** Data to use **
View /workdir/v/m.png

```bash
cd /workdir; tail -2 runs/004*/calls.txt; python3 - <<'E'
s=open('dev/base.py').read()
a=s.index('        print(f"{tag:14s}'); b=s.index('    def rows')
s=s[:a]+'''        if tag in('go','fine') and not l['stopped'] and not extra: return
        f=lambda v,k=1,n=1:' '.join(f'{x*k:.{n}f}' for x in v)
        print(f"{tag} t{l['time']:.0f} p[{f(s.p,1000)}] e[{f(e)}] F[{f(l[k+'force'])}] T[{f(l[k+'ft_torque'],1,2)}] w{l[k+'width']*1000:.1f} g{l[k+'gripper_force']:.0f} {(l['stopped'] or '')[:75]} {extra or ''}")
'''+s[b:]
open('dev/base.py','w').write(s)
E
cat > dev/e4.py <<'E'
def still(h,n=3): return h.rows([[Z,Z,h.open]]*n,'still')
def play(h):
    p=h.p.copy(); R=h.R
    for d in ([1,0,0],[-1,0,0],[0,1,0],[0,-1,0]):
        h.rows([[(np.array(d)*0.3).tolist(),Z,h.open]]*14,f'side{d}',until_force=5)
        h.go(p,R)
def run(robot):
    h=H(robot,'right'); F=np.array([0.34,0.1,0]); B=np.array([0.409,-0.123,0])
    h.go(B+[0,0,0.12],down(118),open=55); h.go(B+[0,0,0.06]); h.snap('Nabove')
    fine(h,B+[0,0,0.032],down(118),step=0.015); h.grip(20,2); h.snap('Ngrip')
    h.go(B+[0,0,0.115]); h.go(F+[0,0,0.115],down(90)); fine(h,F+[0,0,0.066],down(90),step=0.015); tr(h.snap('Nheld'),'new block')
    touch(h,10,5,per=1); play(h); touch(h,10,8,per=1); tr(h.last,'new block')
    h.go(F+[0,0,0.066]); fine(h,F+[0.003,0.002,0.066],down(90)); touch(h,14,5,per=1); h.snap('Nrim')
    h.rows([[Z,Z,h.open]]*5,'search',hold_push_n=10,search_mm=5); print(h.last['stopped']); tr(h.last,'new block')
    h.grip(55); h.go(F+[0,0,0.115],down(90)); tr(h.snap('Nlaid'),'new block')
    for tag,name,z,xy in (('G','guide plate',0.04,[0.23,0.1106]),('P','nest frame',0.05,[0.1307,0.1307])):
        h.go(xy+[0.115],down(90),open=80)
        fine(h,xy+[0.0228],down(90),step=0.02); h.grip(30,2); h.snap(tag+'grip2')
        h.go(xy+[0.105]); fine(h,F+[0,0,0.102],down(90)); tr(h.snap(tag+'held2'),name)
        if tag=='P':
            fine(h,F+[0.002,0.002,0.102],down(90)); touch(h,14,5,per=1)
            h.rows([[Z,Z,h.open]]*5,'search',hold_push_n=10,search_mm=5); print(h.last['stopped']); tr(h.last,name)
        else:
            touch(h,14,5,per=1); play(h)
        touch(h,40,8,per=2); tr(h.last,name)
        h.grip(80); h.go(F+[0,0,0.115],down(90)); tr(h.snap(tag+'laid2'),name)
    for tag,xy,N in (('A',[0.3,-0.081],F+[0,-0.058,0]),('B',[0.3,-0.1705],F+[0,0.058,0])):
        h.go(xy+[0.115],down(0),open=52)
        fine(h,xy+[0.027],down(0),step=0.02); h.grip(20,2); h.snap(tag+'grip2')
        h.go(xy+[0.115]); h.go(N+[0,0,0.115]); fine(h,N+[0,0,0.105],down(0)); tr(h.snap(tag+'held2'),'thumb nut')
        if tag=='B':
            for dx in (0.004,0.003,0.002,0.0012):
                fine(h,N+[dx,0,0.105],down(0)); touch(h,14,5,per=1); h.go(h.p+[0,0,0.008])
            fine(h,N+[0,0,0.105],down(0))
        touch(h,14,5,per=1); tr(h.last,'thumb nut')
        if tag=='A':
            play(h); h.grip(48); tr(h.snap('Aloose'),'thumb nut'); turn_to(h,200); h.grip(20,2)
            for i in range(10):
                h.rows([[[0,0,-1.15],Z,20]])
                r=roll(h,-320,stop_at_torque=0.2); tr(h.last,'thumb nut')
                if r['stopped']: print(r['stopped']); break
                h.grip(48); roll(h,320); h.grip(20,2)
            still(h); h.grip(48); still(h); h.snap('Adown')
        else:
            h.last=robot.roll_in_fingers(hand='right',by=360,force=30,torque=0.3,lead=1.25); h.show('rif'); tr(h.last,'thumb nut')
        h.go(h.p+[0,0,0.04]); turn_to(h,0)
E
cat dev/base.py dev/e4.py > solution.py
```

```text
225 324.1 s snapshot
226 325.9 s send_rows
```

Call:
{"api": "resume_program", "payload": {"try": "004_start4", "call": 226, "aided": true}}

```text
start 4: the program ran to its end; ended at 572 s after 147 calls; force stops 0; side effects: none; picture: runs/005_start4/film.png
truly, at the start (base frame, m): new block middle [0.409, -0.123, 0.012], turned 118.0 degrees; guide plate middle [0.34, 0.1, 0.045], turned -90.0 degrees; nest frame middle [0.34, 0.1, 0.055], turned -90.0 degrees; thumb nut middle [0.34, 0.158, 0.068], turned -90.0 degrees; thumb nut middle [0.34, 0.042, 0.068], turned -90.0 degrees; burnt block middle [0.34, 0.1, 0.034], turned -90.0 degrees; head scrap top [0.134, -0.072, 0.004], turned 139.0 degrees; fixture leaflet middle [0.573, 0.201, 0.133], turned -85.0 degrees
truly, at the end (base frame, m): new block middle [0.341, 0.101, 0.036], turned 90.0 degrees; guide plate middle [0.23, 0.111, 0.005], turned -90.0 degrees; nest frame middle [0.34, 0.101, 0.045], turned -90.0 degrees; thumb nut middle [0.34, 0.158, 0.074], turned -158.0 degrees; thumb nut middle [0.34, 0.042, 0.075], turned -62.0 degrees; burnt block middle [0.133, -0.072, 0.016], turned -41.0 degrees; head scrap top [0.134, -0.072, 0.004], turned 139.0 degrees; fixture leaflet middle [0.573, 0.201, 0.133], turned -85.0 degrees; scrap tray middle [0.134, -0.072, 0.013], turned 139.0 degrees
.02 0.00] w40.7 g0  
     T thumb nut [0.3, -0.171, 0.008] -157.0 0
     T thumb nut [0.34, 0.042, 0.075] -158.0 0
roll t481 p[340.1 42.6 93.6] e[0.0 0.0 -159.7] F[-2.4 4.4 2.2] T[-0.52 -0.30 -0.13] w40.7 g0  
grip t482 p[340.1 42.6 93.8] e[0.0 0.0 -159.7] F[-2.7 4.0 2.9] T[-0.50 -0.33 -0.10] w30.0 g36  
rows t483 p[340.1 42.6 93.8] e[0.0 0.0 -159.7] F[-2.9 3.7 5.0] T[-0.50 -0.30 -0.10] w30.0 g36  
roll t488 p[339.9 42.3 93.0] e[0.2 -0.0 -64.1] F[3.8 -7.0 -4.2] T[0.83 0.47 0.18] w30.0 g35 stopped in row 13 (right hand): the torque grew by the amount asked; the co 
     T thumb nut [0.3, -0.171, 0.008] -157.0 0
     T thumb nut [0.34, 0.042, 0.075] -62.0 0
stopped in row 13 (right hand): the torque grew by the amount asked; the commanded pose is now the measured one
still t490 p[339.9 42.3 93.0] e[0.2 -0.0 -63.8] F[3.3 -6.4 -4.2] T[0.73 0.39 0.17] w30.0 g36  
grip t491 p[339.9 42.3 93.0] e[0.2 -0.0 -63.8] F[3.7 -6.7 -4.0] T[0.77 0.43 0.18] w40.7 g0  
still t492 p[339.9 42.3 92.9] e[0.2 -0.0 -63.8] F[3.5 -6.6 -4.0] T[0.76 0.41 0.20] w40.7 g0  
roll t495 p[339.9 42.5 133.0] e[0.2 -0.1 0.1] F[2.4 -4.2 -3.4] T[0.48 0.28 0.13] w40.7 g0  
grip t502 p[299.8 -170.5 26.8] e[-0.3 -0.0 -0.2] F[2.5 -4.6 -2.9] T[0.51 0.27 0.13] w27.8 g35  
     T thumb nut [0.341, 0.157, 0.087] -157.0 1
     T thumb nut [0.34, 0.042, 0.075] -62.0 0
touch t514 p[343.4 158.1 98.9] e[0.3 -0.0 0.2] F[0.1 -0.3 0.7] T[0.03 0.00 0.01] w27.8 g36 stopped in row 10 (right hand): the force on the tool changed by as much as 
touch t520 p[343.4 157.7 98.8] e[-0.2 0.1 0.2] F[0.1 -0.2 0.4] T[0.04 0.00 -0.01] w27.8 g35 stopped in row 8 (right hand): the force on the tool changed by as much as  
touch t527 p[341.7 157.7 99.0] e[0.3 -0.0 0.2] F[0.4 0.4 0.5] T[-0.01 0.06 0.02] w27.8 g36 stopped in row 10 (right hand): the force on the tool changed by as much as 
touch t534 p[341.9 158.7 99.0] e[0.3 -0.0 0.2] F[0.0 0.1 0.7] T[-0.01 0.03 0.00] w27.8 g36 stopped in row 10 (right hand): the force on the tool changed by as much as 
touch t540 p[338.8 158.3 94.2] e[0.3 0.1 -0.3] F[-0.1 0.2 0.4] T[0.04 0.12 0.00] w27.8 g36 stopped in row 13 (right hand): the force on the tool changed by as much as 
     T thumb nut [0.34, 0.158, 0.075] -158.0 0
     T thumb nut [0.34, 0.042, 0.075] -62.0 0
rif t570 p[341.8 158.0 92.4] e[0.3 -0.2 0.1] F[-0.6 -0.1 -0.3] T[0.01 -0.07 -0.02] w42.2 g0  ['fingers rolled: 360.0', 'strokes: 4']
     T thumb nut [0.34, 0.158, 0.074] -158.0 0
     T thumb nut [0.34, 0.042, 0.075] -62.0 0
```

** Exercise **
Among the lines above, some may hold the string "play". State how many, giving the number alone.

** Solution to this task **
4